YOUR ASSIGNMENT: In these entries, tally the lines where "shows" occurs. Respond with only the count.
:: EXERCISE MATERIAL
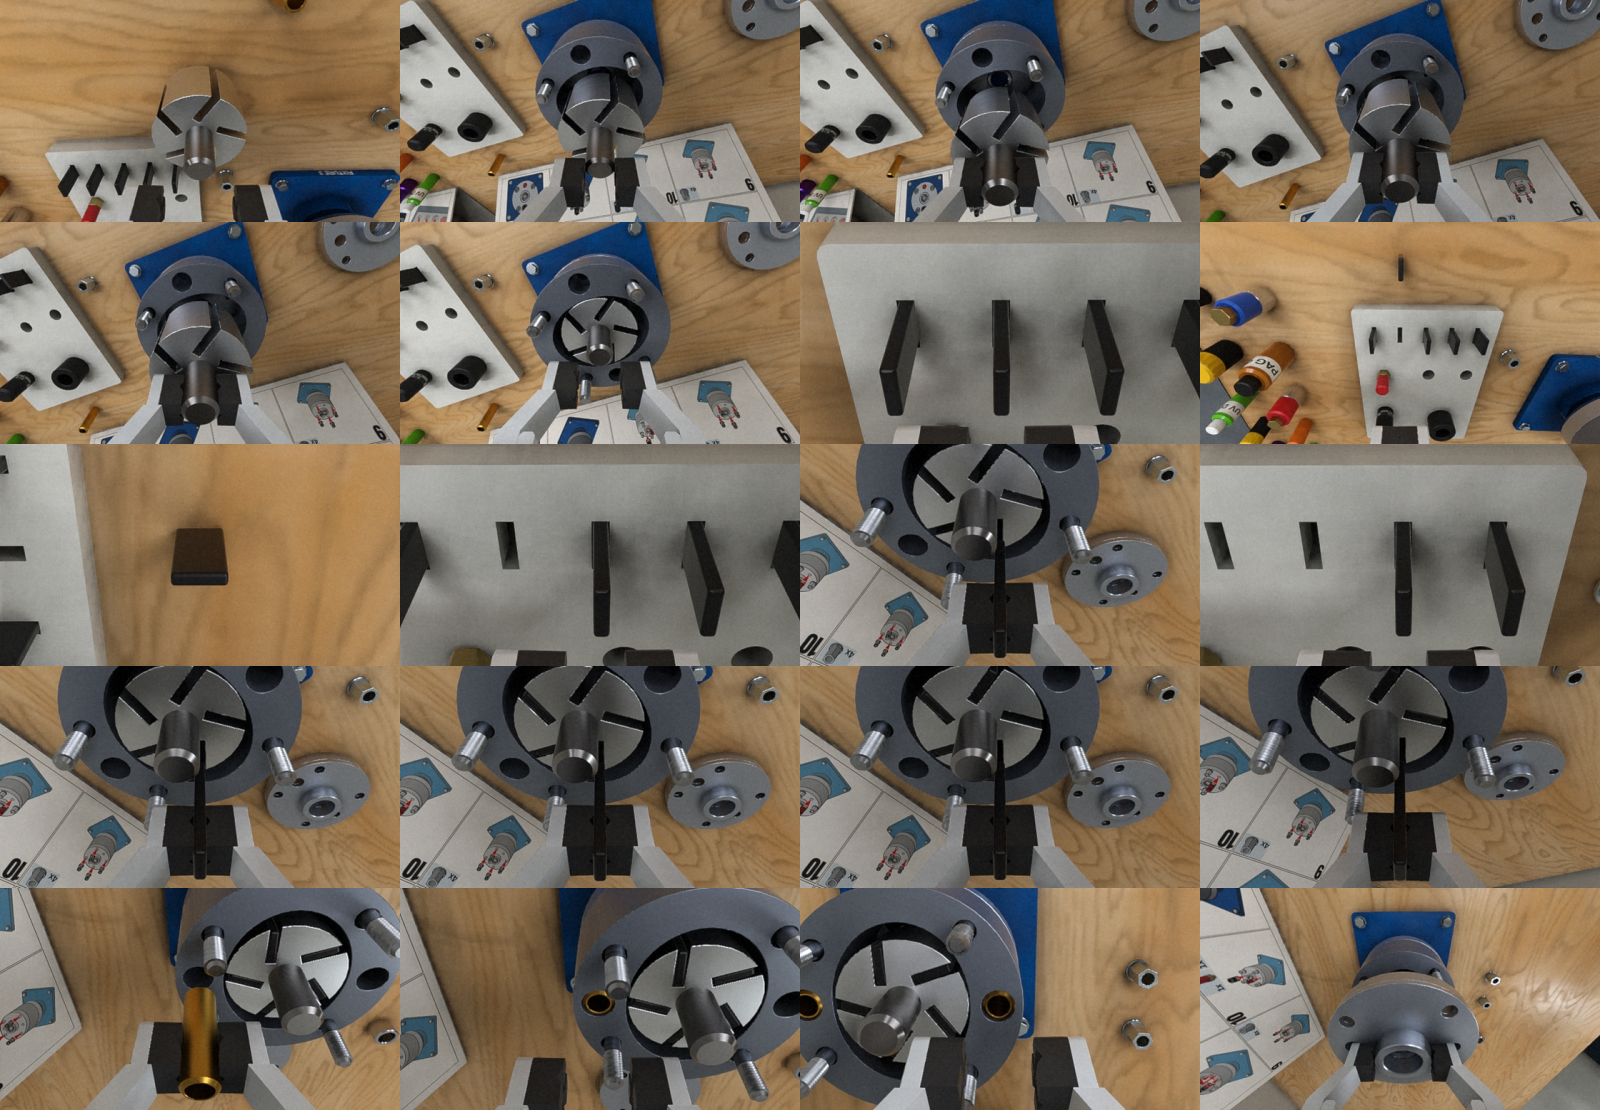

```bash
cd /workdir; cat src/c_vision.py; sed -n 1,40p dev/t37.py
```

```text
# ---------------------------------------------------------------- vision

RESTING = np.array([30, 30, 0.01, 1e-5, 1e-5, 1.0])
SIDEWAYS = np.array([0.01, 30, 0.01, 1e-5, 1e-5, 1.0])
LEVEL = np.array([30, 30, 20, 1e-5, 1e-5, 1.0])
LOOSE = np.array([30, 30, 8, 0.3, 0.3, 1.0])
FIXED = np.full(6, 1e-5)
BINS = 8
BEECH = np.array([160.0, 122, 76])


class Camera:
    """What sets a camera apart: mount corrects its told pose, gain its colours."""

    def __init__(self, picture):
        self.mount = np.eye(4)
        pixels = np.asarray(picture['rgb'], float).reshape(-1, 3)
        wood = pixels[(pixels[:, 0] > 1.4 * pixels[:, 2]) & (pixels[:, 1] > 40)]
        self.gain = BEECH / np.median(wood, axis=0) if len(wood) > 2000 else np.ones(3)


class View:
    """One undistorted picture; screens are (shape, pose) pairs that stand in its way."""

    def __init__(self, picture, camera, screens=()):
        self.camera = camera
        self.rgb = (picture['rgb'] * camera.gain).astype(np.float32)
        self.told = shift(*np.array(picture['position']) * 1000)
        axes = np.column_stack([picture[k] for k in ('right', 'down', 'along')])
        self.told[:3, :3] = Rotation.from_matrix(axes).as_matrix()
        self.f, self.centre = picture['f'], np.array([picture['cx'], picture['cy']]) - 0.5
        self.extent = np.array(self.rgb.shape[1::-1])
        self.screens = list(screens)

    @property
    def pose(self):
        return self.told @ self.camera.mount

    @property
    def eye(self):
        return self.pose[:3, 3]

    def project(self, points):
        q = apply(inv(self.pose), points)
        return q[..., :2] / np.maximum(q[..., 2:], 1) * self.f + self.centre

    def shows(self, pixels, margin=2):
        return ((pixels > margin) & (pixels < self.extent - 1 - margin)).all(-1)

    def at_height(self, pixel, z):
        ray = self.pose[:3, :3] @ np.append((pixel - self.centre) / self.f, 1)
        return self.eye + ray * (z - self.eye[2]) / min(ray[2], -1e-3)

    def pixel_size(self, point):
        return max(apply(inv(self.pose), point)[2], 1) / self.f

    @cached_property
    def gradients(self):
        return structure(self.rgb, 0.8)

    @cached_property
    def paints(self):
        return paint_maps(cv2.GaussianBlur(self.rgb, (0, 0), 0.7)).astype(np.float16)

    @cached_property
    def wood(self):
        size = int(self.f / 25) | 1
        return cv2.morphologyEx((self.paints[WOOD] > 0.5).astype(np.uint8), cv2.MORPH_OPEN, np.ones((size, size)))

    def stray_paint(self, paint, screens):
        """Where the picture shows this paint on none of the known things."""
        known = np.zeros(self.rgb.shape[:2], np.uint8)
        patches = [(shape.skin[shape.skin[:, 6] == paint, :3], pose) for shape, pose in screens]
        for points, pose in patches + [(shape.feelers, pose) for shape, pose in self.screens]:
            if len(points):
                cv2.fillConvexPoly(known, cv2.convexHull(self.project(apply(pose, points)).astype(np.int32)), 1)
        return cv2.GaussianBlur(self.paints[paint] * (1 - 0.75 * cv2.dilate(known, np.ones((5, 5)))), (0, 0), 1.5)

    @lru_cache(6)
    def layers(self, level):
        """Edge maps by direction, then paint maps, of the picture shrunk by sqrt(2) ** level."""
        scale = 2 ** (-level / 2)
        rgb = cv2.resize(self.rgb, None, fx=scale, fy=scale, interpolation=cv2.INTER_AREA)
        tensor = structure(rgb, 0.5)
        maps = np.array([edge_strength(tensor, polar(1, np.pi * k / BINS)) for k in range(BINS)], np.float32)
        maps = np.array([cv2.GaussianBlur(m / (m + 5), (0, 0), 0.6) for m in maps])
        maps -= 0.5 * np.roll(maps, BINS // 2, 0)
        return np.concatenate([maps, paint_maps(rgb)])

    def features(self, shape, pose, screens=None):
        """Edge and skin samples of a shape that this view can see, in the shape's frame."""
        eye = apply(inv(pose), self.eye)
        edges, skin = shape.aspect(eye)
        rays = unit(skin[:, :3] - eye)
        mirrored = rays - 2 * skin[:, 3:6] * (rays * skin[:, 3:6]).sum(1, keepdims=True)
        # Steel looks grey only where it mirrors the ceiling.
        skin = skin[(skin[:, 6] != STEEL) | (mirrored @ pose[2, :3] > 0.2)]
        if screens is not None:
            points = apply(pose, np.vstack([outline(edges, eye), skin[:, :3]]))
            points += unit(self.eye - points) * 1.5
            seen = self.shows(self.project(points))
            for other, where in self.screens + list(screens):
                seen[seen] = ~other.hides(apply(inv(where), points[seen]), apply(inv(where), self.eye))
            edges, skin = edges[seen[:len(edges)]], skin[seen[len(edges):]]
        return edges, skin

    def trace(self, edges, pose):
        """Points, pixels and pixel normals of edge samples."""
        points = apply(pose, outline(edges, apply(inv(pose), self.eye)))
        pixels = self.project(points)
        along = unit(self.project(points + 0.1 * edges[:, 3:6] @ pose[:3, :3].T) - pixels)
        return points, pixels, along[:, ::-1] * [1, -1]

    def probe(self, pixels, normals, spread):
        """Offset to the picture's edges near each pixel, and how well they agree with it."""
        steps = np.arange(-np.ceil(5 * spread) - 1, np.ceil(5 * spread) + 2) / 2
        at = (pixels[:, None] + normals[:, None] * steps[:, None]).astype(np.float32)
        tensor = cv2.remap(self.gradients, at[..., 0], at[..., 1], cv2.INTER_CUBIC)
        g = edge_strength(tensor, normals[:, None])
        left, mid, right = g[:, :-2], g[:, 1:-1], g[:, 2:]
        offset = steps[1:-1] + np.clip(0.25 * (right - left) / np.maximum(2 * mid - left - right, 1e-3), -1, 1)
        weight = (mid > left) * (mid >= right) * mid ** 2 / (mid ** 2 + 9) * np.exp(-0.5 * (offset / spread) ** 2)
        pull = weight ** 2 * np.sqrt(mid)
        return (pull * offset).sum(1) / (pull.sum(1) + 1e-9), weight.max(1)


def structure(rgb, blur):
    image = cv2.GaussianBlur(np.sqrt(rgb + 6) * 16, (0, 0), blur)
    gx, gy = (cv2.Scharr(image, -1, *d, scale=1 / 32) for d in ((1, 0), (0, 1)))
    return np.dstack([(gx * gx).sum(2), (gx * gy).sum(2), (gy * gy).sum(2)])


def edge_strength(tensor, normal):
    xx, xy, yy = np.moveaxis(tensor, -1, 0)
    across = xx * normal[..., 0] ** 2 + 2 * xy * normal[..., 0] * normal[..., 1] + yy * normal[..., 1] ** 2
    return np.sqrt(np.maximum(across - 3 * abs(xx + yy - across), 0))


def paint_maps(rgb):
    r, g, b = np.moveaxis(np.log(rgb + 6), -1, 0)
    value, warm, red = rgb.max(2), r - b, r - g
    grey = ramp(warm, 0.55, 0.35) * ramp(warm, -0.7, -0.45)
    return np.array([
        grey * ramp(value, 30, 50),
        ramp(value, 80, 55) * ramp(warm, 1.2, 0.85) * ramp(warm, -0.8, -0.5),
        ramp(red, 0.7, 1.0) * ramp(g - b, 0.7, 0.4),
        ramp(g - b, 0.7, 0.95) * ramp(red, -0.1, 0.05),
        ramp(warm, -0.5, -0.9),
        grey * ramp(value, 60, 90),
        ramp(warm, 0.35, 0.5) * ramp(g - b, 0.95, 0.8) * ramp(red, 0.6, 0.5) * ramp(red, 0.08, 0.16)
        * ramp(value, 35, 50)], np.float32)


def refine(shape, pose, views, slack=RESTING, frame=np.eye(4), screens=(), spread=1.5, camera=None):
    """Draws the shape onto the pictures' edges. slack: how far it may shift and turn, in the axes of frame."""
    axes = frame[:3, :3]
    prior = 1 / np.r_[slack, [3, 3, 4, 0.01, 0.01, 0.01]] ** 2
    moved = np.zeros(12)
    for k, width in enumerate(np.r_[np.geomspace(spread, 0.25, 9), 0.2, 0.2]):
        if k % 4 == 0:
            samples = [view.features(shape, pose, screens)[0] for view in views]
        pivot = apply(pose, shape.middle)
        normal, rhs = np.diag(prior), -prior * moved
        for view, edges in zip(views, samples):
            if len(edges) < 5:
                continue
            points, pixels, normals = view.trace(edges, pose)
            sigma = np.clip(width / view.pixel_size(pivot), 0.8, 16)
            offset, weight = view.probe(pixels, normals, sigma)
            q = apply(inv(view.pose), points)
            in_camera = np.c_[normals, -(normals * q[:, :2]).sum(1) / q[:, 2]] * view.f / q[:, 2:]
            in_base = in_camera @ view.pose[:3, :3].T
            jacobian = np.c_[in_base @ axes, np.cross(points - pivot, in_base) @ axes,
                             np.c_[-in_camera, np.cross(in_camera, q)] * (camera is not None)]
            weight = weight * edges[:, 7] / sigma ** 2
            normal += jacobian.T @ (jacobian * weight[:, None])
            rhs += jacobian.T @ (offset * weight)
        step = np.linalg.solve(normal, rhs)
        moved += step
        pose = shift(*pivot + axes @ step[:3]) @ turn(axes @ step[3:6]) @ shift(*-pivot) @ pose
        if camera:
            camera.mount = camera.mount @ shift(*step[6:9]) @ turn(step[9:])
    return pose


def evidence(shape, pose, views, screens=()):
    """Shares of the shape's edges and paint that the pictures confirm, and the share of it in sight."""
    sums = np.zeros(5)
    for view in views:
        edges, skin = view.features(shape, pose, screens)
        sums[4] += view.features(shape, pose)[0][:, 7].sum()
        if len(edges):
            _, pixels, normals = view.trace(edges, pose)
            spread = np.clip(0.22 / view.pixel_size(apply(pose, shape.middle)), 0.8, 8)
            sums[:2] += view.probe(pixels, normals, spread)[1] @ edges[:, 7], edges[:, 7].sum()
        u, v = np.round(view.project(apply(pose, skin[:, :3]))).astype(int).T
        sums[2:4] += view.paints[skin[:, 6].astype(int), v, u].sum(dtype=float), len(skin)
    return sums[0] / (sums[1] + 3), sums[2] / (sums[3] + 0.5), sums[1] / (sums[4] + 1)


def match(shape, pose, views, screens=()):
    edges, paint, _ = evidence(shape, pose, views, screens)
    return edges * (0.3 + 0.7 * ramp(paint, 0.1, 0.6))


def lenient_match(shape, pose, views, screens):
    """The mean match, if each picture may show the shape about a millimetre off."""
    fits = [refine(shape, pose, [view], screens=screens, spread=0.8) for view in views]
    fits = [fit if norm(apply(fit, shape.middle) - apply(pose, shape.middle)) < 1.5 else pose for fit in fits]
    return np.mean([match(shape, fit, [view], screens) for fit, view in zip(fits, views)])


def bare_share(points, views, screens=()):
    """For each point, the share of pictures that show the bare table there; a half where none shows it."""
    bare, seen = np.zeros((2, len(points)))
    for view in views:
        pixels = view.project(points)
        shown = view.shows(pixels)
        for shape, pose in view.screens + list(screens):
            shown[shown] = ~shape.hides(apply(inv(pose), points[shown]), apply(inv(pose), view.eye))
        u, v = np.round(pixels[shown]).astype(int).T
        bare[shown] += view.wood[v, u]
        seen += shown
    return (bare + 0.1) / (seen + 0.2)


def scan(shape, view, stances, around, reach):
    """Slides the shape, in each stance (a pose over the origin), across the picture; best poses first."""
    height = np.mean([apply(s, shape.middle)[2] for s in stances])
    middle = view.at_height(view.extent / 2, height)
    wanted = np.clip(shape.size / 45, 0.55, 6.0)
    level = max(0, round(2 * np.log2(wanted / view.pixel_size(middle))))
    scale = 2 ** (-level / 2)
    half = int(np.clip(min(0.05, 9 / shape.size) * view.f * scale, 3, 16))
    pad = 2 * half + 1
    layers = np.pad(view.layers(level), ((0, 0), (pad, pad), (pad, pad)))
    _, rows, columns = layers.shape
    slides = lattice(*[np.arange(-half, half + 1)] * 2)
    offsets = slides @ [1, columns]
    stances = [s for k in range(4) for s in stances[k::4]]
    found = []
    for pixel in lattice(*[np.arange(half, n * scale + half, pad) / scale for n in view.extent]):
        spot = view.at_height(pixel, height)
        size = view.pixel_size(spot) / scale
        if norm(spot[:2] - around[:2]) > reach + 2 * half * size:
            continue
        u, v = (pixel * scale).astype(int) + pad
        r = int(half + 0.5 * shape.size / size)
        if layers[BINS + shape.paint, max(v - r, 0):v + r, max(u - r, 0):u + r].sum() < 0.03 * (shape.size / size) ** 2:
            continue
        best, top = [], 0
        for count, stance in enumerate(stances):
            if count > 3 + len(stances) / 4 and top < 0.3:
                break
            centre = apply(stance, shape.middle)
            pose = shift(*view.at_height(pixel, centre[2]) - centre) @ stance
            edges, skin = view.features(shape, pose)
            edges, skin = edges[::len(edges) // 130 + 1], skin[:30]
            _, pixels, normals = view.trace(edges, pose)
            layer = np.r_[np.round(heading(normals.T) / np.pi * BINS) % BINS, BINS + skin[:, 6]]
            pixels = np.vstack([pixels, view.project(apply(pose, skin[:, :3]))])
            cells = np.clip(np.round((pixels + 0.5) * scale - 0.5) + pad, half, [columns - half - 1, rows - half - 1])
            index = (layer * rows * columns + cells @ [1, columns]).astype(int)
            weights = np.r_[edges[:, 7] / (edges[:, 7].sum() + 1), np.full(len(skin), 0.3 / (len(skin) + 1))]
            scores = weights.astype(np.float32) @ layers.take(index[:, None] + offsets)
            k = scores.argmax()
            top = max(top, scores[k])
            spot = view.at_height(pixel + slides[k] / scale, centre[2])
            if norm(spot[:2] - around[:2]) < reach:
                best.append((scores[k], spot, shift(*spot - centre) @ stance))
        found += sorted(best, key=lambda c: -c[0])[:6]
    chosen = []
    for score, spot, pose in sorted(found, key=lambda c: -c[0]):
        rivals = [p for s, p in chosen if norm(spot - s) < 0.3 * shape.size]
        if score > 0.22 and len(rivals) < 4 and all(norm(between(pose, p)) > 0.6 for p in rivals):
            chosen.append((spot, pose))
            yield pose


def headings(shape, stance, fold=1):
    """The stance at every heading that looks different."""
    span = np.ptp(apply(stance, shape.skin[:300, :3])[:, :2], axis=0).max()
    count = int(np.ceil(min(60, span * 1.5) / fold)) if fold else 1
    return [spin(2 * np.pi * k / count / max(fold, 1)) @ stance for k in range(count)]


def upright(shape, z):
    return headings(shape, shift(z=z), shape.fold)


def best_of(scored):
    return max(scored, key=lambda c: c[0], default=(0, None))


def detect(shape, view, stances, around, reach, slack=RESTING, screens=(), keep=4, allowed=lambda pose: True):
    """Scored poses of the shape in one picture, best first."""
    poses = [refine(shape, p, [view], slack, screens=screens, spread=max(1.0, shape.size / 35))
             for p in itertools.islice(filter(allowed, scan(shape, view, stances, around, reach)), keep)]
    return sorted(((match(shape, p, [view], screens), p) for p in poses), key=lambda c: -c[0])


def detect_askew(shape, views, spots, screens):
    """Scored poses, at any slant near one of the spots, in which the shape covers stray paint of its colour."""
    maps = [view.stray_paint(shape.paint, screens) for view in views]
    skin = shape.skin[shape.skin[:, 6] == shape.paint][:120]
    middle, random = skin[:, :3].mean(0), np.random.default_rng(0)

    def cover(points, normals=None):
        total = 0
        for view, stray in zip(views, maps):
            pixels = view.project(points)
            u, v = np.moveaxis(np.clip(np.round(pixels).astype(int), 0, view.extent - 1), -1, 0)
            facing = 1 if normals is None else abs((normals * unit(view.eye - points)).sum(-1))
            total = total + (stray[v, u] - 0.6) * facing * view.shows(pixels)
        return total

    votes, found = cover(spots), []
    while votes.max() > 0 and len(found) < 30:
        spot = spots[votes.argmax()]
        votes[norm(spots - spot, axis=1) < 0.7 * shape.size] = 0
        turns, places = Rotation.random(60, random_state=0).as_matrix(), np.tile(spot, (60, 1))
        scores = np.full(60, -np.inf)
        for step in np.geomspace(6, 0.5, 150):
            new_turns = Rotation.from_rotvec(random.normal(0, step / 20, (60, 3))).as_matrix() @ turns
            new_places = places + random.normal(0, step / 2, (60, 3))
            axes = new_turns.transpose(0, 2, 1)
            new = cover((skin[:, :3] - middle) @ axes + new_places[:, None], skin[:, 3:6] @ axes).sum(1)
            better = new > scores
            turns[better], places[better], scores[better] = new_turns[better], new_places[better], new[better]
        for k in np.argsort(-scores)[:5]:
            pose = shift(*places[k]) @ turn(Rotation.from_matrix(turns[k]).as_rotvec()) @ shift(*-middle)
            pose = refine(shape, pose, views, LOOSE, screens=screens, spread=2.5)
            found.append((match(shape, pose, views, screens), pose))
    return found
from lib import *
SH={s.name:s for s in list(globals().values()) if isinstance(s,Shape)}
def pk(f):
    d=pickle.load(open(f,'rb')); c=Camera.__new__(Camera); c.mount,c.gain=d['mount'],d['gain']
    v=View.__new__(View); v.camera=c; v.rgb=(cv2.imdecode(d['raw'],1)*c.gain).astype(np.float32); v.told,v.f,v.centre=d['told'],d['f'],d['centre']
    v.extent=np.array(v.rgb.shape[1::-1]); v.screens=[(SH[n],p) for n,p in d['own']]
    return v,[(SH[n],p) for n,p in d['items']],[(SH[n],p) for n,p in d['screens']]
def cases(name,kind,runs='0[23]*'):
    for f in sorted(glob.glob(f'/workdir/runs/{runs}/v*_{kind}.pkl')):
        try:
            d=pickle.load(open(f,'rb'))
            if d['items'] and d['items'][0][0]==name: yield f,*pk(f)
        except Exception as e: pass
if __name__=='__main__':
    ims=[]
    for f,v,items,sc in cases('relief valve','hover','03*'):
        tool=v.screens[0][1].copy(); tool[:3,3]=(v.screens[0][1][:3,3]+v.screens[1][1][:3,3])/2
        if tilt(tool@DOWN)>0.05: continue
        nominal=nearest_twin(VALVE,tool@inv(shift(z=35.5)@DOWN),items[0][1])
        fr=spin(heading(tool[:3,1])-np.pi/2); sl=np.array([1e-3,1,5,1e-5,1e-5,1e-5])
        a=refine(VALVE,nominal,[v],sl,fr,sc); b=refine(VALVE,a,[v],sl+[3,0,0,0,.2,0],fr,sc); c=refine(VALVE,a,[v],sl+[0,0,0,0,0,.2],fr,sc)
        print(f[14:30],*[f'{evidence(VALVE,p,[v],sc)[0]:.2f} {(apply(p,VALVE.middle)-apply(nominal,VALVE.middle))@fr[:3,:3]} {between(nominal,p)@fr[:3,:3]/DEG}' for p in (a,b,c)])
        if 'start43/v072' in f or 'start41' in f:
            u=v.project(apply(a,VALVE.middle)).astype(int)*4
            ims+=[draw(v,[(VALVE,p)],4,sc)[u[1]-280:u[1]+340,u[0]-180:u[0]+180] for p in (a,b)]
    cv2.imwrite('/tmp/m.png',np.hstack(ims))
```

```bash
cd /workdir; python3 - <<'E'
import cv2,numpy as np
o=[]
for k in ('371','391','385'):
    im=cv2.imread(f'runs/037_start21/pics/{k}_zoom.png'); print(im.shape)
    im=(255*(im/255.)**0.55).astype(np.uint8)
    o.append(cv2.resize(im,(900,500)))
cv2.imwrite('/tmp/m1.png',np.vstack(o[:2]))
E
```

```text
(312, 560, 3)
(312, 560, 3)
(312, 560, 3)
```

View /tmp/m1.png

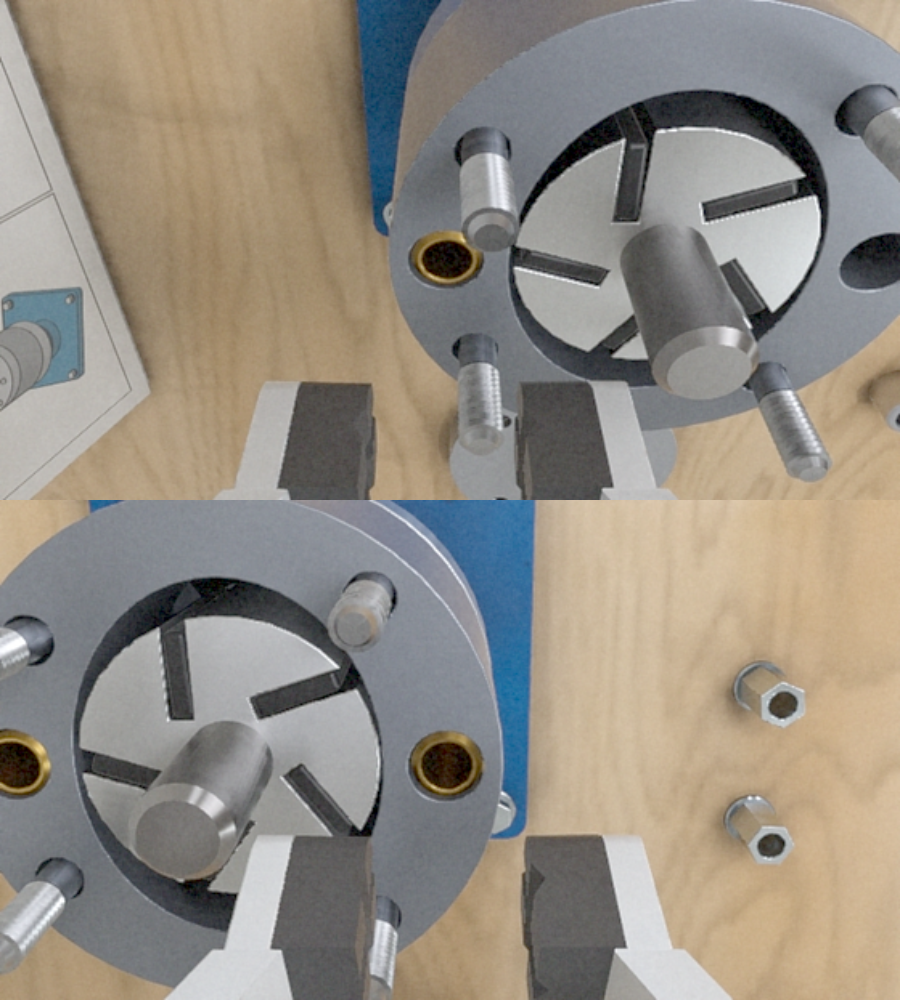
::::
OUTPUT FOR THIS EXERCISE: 6